Neat demonstration of proportional and PID control systems

Neat demonstration of proportional and PID control systems

A very nice demo that shows the significant improvements to be had using a PID control vs. a simple P control via Makezine’s blog.

For your consideration when planning your own robot control system

Cheers,
Joe J.

If only I could tune ours half as well as that guy.

Don’t sell yourself short - I’ve seen some pretty amazing PID applications in FIRST. Remember that response is both torque and mass dependent, and as far as that goes he has a huge advantage (high torque for very low mass) that allows his motions to be much quicker than ours.

Not wanting to be one who splits hair… but in this case I will.
IMHO, his tuning needs a bit more work. There is still a bit of overshoot or ringing in it’s motion. I’ll bet it can be tuned even better.

P and I aren’t that hard to implement with some testing.
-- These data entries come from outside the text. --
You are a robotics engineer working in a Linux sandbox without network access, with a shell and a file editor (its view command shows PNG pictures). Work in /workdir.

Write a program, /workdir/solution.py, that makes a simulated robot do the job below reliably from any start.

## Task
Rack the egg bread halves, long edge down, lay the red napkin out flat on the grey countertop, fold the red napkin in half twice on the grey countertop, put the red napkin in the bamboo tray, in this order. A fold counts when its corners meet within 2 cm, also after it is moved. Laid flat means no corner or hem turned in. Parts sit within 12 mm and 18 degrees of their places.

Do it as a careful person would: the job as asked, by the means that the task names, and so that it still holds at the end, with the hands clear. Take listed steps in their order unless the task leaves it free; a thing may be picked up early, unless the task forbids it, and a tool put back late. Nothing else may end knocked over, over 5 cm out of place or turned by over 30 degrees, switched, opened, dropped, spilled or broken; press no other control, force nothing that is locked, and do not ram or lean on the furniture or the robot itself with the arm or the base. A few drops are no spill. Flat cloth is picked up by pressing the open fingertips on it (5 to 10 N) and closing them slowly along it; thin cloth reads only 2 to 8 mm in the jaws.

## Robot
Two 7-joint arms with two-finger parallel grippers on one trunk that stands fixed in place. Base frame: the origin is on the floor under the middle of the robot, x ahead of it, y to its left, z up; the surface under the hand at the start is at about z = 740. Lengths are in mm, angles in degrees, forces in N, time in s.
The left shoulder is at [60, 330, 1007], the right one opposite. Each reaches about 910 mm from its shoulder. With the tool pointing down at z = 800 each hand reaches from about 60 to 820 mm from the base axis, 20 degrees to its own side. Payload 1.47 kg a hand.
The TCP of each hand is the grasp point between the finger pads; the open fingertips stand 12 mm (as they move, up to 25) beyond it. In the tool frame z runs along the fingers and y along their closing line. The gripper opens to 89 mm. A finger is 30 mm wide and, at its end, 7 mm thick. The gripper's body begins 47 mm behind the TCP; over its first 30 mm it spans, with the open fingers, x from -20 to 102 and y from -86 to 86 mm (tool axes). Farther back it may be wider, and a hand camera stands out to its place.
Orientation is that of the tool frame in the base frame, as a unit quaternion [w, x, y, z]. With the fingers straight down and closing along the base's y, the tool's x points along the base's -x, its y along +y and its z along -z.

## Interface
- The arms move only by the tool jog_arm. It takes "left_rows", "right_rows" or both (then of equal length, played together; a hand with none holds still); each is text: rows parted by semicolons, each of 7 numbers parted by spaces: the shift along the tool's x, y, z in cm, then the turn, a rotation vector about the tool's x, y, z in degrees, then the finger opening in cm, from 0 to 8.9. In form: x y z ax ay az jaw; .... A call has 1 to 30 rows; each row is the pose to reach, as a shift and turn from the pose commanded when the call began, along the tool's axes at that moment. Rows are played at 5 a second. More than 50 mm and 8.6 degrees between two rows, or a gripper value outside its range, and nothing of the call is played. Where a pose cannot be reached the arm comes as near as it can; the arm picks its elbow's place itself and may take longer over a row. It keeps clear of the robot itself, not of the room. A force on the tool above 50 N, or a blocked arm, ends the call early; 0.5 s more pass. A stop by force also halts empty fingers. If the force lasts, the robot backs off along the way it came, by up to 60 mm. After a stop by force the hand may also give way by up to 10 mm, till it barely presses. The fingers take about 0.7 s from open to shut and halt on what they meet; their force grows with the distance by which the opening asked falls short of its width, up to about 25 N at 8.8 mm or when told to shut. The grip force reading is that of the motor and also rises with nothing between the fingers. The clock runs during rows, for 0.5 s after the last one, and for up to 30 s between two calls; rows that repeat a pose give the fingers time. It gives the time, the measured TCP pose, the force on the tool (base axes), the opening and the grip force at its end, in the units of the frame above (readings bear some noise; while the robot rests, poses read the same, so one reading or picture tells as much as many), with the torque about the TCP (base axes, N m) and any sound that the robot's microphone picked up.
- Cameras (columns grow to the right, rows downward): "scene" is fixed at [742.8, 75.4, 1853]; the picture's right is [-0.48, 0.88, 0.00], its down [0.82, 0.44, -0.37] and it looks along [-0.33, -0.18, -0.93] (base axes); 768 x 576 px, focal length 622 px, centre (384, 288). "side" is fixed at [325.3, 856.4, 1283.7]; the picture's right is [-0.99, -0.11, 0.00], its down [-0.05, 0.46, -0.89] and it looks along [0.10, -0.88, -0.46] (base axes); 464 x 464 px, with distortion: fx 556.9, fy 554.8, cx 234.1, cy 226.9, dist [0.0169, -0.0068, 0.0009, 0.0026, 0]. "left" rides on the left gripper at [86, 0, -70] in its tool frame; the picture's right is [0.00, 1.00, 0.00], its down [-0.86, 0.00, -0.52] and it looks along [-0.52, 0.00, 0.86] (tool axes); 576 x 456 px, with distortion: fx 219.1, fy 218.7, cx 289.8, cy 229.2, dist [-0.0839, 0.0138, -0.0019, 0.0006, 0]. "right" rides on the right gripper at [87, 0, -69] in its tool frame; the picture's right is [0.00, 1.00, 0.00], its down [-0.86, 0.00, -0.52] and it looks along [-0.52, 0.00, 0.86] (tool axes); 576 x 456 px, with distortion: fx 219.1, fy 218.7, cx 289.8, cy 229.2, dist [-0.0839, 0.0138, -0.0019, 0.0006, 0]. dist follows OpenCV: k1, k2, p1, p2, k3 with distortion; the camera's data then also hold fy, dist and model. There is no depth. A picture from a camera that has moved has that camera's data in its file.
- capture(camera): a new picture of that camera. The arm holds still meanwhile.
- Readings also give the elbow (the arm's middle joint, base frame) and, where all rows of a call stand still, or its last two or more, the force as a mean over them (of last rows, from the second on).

D is hard to wrap your mind around a lot of the times as a newer programmer.

P helps make sure you get near your target, and decelerate as it approaches it
I makes sure you reach your target but overshots and undershots if gains are incorrect.
D is hard to explain.

In a nutshell:

P gives you fast dynamic response.

I gives you steady-state accuracy.

D allows P to be set to a higher gain for even better dynamic response. (D can remove some of the overshoot caused by high P values).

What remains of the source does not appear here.